Yo procuraba imitarlos mientras veía a Lisa sumergirse, hendir el agua con su cuerpo espigado, golpearla con sus largas piernas, dividir las olas con sus brazos acerados como remos, como láminas. Félix decía que aquello era el suplicio de Tántalo. Yo me sentía purificado por esa prueba que me incitaba a la contemplación y cuyo punto culminante, según dicen, es la visión de Dios. Aquella piscina estaba en verdad en algún punto elevado del monte Hermón, descendía hasta Galilea, se alargaba hasta el mar Muerto y se llamaba Jordán, por Jared, antepasado de Noé. Bajar al cauce natural de sus aguas puras y turbias era el placer.

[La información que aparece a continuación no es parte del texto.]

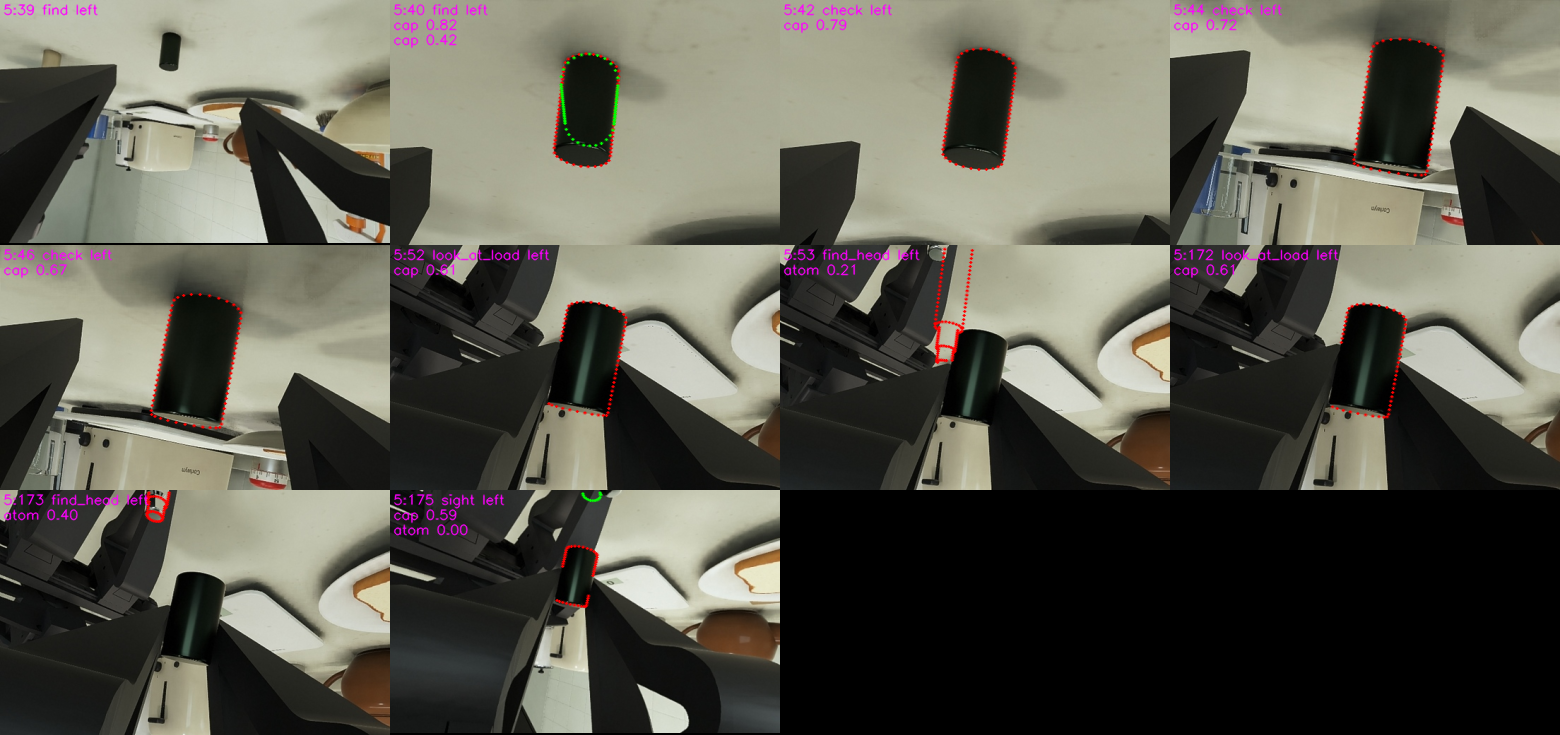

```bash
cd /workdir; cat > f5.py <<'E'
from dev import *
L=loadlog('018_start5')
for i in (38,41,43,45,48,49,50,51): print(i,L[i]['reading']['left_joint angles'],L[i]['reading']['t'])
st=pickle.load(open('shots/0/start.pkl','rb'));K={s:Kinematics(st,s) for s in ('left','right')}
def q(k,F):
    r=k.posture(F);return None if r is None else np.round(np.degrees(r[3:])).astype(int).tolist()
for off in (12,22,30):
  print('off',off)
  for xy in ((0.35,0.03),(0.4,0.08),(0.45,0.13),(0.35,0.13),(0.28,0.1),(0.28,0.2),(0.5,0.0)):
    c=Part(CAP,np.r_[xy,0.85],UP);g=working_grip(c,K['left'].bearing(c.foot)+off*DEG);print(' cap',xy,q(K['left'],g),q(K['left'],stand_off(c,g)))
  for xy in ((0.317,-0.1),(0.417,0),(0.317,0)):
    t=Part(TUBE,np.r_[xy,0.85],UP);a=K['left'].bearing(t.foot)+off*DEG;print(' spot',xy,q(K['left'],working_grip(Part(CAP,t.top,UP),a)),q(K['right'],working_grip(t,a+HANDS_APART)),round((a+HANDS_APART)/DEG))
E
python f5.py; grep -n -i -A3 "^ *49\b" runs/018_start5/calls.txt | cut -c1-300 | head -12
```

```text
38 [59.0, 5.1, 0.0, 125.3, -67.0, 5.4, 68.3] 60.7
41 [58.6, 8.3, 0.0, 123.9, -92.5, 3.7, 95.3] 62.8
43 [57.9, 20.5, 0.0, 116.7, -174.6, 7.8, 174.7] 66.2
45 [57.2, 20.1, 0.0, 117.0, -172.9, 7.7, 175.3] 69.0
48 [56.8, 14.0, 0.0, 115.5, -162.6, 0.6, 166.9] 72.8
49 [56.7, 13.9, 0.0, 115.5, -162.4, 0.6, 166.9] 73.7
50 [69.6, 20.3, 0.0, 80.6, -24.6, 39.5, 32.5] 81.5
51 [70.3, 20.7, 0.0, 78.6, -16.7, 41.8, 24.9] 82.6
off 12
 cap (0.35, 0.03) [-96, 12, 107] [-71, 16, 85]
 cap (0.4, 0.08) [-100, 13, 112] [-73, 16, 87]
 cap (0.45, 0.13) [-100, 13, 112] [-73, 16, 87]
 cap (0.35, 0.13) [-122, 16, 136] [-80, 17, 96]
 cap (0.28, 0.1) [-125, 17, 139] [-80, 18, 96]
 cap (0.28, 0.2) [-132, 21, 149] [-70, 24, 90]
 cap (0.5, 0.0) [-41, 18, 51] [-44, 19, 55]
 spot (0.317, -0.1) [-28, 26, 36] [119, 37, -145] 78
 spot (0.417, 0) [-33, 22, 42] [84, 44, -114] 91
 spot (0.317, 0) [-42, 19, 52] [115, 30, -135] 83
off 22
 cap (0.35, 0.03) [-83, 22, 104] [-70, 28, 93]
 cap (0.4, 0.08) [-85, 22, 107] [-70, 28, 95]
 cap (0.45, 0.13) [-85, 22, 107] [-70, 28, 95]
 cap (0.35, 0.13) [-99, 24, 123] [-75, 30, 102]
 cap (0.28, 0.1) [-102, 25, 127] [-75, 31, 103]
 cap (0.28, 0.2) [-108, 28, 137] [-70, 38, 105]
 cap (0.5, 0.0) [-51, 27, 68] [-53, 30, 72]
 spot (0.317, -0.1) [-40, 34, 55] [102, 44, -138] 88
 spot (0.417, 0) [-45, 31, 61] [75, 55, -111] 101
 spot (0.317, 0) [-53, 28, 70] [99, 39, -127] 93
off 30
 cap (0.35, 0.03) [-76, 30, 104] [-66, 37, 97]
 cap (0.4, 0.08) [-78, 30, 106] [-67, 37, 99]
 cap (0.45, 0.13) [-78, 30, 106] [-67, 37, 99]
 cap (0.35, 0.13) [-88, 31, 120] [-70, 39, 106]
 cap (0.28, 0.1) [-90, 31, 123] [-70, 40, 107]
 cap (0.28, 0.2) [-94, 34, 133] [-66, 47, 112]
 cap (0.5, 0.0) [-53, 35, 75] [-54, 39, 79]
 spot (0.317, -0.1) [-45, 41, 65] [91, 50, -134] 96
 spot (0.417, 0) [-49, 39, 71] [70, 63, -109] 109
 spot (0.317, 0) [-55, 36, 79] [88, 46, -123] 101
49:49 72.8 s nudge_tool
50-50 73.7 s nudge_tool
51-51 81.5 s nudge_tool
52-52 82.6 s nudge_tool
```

Me gustaba el agua fría. Me gustaba ver mi imagen reflejada en la piscina: era como mi auténtico ser. Una imagen imprecisa, cambiante, que se adaptaba a los altibajos de las olas. A veces tenía la impresión de que no era yo quien miraba al fondo del agua, sino el otro, el doble, que buscaba su ser real. Me escrutaba; quería saber qué significaba ser. Me remitía a mí mismo y me decía: ¿quién eres tú? ¿Quién eres tú, el historiador de sombras que no ha sentido nada verdadero, que no ha expresado nada relacionado con las esencias infinitas, que no ha desvelado nada del otro mundo? ¿Vas a despojarte de tus ropas y a desprenderte de tu torpeza alienante? ¿Te meterás por fin desnudo en esta piscina? ¿Oyes la agitación del oleaje? Eso decía el hombre de luz, ese compañero, ese gemelo de las aguas vaporosas y de las aguas claras que, a la manera de un velo transparente, reanimaban con un fuego brillante el abismo profundo del universo.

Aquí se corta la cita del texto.